I now know, or think I know, that I should only write what I know. I liked writing as a teenager and kid, but it wasn’t anything big. I just had a compulsion to write things down – travelogues, ratings for movies, things like that. When it came to writing stories, I was a clod, convinced that I had to write about important things, be philosophical, and I was really bad at that. (Expect examples to be forthcoming.) I didn’t write about me, about being a teenager, and that I didn’t like being a teenager or kid because I thought being a teenager was a stupid thing.

I didn’t write about that feeling of being stupid, never being happy with who or what I was, where I fit, because I didn’t – fit, that is. I wanted something else, something I couldn’t figure out. And so I pretended that I knew and wrote like that, instead of this, which, good or not, is what I know.It’s my voice, pathetic but real. I can be almost happy to share my embarrassment, my regrets and humiliations, my spasms. I’m getting better at that, better at understanding that the more I let it be what it is, the more to the point, the clearer my understanding of something – I don’t know what – becomes.

For one thing, I’m not much for Christmas. I liked it as a kid, the promise of it, but that was over by 8 am, lost among the heaps of wrapping paper and stacked-up stuff.
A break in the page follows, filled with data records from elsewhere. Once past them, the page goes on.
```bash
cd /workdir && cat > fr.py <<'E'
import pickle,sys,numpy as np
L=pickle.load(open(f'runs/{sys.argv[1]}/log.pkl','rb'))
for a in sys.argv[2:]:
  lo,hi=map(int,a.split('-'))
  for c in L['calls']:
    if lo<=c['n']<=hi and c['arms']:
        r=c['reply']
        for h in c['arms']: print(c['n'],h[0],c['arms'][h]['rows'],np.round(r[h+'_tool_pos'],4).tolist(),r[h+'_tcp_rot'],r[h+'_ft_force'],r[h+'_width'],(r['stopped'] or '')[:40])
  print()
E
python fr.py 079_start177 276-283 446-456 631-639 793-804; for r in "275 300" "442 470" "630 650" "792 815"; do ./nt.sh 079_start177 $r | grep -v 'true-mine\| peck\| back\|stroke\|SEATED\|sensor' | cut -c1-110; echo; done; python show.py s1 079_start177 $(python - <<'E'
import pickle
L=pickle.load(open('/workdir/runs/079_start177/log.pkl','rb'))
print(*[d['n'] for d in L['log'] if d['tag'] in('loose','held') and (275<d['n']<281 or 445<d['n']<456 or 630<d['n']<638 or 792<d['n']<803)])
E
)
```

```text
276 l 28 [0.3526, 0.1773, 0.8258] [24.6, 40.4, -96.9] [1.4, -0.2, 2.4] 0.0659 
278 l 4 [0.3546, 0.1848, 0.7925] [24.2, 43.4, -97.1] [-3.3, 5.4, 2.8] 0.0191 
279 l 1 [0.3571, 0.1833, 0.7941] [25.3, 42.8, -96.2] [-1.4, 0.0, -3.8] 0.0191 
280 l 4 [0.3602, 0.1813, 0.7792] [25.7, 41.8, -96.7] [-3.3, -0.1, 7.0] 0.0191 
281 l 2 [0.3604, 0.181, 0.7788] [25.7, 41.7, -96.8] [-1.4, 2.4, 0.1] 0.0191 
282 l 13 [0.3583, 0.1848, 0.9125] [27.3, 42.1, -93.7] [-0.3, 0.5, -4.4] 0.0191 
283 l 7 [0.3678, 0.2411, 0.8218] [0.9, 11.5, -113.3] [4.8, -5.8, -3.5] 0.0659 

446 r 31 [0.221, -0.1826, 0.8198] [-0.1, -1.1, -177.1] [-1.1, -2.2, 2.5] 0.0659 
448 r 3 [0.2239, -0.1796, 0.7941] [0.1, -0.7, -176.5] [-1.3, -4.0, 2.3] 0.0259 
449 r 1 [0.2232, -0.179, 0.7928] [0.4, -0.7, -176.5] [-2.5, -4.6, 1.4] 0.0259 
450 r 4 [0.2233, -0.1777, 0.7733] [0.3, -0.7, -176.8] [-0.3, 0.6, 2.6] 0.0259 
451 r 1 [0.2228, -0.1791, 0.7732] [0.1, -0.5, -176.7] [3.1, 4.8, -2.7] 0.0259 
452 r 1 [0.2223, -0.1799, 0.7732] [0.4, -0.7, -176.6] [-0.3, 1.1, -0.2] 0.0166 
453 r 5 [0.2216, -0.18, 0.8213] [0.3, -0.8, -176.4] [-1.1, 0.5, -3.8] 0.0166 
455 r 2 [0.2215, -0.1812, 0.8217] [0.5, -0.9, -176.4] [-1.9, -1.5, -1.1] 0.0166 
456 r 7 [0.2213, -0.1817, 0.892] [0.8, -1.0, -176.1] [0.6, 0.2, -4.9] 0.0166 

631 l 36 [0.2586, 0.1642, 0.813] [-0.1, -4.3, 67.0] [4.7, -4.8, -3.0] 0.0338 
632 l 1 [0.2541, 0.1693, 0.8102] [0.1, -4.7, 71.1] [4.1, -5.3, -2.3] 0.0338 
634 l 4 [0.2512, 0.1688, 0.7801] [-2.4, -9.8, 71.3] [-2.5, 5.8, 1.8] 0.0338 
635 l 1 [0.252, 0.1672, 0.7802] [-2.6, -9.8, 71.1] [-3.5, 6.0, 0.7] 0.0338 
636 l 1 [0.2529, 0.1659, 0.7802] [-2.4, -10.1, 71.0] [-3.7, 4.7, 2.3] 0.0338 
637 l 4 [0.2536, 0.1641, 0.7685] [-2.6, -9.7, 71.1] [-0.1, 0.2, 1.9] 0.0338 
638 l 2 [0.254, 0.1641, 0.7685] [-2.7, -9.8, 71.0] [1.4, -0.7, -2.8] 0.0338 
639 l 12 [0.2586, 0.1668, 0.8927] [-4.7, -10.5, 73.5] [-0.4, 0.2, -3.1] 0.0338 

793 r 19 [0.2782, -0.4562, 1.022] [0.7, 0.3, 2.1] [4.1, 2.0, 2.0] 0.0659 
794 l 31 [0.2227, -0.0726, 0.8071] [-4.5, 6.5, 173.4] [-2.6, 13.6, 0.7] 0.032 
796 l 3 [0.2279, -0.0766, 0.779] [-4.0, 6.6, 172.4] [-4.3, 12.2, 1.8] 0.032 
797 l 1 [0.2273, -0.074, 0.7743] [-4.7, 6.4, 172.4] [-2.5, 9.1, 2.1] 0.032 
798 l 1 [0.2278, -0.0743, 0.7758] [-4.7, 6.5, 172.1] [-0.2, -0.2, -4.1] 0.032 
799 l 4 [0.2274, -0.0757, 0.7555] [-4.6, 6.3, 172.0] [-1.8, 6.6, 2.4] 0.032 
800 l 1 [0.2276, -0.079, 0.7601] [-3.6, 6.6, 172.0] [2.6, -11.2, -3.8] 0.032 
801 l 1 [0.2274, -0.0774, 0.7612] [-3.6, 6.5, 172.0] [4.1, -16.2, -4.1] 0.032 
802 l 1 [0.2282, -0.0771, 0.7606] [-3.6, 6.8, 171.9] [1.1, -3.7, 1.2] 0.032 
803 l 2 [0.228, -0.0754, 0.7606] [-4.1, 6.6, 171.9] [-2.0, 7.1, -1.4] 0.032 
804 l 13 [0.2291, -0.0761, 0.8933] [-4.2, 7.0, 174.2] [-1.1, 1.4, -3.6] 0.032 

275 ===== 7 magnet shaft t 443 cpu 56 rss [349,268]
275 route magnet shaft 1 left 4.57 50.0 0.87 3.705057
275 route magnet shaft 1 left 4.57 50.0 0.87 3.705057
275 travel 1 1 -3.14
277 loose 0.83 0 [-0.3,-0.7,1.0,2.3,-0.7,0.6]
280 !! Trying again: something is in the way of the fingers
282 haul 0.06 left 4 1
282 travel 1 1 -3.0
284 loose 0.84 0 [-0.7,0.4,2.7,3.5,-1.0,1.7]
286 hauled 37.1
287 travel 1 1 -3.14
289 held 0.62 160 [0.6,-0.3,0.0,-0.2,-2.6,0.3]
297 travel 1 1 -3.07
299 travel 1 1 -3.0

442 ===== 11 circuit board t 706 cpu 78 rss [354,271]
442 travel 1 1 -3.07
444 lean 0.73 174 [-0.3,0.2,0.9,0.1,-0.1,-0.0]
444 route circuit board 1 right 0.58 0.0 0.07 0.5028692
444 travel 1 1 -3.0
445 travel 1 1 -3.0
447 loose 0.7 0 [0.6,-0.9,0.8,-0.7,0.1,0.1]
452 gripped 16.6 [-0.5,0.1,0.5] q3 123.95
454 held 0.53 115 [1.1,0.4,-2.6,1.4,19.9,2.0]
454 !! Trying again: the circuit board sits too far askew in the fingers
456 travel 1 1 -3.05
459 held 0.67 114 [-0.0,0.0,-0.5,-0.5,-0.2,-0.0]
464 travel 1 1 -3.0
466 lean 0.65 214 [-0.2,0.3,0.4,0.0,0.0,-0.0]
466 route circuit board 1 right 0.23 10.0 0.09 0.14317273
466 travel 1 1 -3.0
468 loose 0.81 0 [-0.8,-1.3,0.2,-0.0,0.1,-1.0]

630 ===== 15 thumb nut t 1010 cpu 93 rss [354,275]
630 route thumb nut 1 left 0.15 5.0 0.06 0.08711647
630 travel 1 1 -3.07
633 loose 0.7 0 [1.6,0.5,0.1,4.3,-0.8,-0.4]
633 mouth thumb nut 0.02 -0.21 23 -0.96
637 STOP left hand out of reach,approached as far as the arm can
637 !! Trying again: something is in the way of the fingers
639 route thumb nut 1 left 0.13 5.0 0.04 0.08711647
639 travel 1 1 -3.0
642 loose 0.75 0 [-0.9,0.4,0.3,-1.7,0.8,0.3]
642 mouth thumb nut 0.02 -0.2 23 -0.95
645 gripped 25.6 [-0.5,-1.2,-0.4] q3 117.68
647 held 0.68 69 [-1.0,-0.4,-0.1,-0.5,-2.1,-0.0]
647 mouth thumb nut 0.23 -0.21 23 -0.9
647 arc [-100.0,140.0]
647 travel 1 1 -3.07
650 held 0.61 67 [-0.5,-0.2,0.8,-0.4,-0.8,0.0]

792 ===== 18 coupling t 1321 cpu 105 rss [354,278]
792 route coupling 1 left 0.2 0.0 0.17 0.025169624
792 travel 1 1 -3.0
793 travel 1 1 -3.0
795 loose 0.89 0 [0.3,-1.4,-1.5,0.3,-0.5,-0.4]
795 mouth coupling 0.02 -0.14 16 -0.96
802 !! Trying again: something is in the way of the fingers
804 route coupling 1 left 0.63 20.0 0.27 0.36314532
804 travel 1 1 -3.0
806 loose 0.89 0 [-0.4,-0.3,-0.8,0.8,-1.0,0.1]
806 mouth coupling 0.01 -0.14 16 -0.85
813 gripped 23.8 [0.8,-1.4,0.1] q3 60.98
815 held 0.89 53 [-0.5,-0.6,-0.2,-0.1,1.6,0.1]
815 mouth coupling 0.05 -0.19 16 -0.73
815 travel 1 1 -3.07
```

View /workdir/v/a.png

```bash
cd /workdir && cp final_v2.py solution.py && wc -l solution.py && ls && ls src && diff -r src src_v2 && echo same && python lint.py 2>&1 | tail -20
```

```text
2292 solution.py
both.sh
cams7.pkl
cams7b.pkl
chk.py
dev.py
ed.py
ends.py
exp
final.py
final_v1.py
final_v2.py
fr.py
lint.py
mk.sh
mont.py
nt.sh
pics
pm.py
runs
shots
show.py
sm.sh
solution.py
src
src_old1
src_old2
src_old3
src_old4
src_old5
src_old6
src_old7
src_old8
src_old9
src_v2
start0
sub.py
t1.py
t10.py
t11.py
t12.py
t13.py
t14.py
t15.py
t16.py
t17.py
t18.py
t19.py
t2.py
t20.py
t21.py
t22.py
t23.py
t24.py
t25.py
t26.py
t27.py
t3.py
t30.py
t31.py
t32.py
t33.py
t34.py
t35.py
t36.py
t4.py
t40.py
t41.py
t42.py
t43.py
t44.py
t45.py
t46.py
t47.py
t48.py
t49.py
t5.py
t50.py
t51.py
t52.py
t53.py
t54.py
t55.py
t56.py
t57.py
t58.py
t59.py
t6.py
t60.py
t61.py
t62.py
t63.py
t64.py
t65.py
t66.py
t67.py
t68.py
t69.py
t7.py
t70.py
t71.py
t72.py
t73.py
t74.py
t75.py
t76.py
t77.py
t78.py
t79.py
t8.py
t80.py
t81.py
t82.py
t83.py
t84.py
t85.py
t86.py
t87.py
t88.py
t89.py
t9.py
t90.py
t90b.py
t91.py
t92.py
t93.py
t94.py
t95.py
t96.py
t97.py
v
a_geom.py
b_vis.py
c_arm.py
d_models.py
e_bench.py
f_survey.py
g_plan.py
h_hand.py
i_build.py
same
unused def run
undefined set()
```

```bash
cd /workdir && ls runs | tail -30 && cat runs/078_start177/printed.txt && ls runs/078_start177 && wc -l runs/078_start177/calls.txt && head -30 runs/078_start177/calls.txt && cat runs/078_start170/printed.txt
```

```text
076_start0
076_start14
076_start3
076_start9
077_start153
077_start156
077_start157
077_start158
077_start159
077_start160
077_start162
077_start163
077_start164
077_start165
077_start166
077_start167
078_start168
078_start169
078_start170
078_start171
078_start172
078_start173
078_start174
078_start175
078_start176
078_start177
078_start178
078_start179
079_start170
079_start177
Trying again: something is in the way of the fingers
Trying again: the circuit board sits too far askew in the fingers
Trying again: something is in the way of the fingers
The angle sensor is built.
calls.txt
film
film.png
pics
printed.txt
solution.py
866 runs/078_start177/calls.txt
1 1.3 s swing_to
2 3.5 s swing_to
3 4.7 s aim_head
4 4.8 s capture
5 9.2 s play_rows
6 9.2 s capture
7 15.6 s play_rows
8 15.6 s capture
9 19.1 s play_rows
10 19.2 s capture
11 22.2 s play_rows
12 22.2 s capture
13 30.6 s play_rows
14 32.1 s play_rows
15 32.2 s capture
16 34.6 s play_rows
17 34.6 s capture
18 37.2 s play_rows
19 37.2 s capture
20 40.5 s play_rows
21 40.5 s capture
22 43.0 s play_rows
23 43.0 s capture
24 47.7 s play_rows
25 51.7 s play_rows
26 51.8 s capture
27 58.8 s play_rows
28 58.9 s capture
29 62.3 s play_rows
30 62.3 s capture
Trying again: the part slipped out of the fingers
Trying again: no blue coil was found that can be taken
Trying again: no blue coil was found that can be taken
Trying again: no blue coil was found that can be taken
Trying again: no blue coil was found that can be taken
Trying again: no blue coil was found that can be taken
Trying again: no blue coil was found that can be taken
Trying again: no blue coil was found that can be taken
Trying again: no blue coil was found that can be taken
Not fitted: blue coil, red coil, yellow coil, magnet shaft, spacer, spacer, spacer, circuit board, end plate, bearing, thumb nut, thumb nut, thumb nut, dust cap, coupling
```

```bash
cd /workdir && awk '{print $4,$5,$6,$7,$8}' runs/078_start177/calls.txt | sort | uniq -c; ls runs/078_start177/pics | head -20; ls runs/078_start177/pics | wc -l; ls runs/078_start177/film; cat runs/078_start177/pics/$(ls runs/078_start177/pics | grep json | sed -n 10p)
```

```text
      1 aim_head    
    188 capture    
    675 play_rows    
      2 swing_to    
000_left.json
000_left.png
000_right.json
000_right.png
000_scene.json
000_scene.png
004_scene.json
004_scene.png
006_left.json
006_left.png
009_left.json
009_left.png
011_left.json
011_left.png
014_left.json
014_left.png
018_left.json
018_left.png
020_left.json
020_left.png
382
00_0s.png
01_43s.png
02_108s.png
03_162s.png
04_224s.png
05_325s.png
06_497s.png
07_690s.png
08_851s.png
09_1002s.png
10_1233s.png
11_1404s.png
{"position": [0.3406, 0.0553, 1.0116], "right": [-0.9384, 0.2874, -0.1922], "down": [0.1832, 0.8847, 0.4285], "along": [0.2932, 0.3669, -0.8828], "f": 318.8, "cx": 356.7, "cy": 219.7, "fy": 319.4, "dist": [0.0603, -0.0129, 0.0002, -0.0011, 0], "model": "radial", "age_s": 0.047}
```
I looked for it on the TV after that, but there were just cartoons and a dreadfully long dinner to come. As an adult, it’s so much worse, the desperation of trying to get back to something that never was, wearing elf hats, miming good cheer, taking pictures of each other looking stupid doing that. I am happy to be generous, but that does not mean having to listen to the drivel of siblings and offspring. No, I would rather do what makes me happy instead, yes, writing about that.